I Pity The Fool (Me)

Tuesday, October 27th, 2009

On the list of stupid things I’ve done, this is one. But sadly it is probably doesn’t even rank in the top ten. I was walking to lunch with the guys from work and stopped to use an ATM (because Australia and EFTPOS…) anywho, I whacked in my card, PIN and got to the point of selecting the amount of money to withdraw when my phone rang. I knew it would be my boss as he’d been out of the office and was planning on meeting us for lunch, so I grabbed at my phone and started walking / talking (but not chewing gum), and trying to give directions to a restaurant that I’d only been given vague directions to myself. Some few minutes later I was wondering where my $60 was. Card yes! Cash NO!

ATM (user) Failure.

Wandered back retracing my steps (illogically) and withdrew my money. At this point I wasn’t convinced I’d actually completed the transaction, I just couldn’t figure out if I was that stupid. I knew I still had my card, but had I really withdrawn the cash? Was I mental? If so, exactly how mental?

The answer appears to be “mental enough” and the “time before ATM swallows cash of idiot who didn’t take cash” appears to be too long for this sucker.

PS. Fuck you Commonwealth Bank of Australia! When I went back to the machine and got my new set of shiny $60 I, for the hell of it, asked for a transaction listing. What I was given wasn’t remotely up to date (the most recent transaction was a couple of days old) and just now, while I’m checking to make sure that yes, I did lose my $60, I see that you charged me 50c for the privilege of having a shitty inaccurate statement? Boo to you.

For Mog’s Super Speedy WP Updating

Monday, October 26th, 2009

Scribblenauts is a game. Go read about it at your leisure. Suffice to say, you use “words” to summon “things” into the game “world” with “you”. Right? Right.

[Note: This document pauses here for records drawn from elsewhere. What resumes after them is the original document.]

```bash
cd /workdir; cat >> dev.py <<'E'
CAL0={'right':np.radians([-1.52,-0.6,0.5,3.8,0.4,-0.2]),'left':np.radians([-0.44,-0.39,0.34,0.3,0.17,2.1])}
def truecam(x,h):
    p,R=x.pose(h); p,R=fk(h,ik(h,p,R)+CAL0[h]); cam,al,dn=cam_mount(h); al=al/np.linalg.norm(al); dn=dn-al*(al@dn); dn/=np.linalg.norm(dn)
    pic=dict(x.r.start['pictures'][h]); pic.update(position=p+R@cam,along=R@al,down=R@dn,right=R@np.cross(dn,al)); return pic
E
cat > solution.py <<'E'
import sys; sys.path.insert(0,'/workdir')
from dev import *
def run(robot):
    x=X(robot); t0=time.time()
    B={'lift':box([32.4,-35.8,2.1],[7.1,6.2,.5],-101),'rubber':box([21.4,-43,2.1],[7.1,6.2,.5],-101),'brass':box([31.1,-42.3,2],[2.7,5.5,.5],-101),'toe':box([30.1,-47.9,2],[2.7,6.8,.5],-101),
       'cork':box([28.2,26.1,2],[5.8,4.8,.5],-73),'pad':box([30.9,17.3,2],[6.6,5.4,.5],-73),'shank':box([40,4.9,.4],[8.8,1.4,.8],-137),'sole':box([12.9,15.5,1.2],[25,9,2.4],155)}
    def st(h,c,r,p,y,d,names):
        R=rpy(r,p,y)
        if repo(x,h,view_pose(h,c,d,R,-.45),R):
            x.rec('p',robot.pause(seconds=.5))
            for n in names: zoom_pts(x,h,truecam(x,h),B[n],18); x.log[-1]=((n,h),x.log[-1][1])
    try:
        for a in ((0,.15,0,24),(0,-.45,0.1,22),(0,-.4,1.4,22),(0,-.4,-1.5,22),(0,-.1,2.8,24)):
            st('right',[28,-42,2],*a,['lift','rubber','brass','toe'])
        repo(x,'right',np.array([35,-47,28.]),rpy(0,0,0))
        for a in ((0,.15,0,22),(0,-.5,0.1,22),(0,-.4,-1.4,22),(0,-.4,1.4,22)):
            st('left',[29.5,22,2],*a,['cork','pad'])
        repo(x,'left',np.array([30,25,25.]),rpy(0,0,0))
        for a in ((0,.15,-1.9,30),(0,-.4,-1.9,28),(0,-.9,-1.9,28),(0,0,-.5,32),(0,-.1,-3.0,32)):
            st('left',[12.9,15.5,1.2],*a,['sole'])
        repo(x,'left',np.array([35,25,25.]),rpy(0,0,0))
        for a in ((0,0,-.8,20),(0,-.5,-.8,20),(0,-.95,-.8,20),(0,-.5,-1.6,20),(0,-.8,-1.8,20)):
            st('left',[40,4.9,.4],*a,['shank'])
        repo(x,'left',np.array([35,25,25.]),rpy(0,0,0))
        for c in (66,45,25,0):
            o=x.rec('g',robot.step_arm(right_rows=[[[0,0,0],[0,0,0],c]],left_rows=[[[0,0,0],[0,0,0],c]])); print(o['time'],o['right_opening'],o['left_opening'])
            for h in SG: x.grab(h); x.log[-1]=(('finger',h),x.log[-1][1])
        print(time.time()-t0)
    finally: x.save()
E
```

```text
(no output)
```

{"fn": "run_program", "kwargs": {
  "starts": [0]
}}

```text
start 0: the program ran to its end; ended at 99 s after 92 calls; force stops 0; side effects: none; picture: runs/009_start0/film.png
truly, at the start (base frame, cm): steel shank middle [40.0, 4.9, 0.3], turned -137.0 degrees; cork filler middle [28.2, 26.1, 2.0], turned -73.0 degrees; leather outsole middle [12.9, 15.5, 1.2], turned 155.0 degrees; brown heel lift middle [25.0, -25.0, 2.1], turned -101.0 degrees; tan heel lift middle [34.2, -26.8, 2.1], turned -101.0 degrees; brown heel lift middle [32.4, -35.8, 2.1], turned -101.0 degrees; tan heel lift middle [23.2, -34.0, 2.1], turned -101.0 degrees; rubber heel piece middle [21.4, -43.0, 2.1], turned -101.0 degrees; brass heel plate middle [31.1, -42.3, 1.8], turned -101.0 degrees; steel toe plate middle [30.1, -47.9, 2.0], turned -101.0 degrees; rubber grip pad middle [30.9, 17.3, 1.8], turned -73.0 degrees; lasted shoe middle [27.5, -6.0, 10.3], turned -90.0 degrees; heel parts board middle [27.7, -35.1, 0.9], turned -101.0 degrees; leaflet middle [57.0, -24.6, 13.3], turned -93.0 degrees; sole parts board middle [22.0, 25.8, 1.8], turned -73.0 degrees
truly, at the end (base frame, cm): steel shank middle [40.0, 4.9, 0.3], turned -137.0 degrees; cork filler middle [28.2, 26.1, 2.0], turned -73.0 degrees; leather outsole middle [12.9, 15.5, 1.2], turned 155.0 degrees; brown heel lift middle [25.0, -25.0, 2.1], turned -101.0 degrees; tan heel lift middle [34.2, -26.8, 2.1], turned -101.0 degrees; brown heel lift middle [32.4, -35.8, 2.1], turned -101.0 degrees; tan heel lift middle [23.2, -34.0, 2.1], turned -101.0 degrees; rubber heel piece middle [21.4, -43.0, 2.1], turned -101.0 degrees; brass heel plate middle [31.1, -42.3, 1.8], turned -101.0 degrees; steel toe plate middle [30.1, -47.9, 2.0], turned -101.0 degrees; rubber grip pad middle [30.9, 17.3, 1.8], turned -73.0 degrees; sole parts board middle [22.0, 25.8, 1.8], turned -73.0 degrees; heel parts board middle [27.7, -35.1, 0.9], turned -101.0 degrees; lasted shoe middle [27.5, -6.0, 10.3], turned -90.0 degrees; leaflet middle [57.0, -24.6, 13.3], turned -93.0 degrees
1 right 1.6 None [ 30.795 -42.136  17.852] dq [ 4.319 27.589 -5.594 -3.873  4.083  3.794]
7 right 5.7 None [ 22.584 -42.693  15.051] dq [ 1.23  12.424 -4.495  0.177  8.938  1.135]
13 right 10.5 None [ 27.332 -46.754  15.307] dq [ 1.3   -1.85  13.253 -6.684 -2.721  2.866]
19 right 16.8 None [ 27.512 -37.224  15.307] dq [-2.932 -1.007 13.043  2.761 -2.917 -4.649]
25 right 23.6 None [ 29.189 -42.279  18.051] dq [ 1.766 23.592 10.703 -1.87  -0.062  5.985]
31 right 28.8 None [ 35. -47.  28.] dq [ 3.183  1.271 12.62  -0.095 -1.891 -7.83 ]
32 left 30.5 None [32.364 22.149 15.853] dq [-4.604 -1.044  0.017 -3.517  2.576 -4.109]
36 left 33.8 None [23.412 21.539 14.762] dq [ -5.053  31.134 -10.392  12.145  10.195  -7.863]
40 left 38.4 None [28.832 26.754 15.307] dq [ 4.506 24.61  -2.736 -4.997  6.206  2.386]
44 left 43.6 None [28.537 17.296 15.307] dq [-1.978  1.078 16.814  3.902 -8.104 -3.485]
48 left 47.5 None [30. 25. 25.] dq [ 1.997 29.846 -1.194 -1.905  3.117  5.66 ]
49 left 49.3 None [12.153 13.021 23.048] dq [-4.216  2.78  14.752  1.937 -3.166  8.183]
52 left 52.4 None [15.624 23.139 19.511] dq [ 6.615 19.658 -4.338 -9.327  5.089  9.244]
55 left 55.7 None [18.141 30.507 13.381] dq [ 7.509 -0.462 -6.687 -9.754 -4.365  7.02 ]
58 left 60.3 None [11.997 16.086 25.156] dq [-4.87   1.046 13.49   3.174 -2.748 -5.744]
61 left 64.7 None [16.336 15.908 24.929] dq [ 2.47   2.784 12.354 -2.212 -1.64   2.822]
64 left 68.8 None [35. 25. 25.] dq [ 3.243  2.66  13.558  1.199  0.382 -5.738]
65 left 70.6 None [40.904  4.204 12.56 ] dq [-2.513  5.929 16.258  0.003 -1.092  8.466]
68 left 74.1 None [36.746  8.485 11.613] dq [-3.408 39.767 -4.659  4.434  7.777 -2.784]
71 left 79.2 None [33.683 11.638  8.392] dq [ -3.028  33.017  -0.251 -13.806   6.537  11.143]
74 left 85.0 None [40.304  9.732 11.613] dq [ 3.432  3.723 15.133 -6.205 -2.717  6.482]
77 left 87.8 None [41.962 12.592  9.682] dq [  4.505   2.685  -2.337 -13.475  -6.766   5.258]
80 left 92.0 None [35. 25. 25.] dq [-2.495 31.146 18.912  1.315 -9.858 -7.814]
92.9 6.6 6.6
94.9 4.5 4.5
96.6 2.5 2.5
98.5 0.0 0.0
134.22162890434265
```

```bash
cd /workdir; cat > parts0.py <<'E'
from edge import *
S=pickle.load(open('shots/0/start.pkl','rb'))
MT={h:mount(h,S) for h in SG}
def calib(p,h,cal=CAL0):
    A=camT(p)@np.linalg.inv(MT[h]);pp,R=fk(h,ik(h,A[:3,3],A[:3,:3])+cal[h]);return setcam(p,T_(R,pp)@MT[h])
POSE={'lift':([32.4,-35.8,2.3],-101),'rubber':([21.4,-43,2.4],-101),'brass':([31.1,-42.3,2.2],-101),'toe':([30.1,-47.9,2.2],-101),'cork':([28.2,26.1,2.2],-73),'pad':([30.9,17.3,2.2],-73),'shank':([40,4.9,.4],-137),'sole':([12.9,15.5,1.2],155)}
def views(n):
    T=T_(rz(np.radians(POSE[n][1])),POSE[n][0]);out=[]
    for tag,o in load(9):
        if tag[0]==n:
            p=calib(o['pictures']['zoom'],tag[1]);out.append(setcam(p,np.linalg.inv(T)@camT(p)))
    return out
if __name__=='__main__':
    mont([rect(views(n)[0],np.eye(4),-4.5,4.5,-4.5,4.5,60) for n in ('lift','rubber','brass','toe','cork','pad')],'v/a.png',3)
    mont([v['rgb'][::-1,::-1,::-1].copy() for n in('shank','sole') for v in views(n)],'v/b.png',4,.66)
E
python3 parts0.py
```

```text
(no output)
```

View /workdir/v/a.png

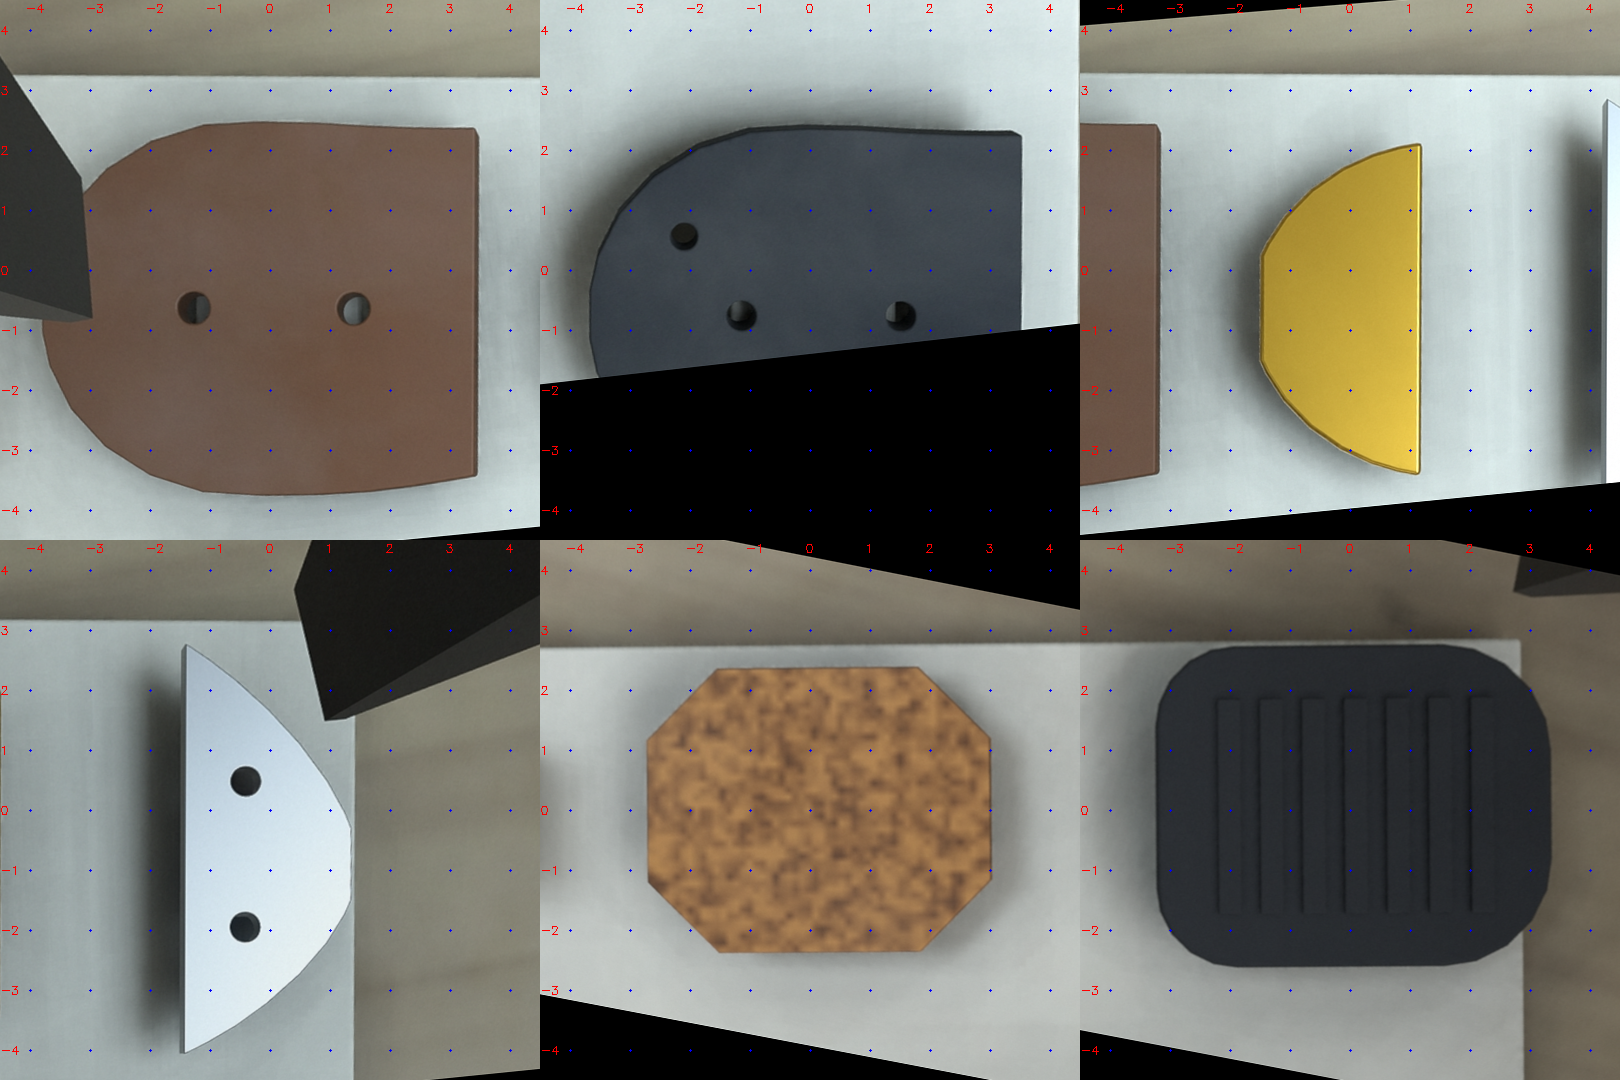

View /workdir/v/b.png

Dan used some cunning to get me into a game.

What I summoned, an ordered list to be used in the future as a psychological baseline, should one be deemed necessary by the relevant authorities:

  1. Bread
  2. Pan a frying pan, picked up and WIELDED
  3. Polly went to a “did you mean… – chose one at random, got some kind of tree
  4. Parrot at first sat on the tree, but when moved simply flew nearby the tree
  5. Bridge to manage a gap so I could get up “somewhere”
  6. Bridge to put on top of the first bridge which had fallen
  7. Stairs
  8. Steps to replace the stairs, which had fallen down and then unexpectedly and unintentionally smashed by my character, and the fry pan I mentioned I was wielding previously (NB: steps / stairs returned the same item)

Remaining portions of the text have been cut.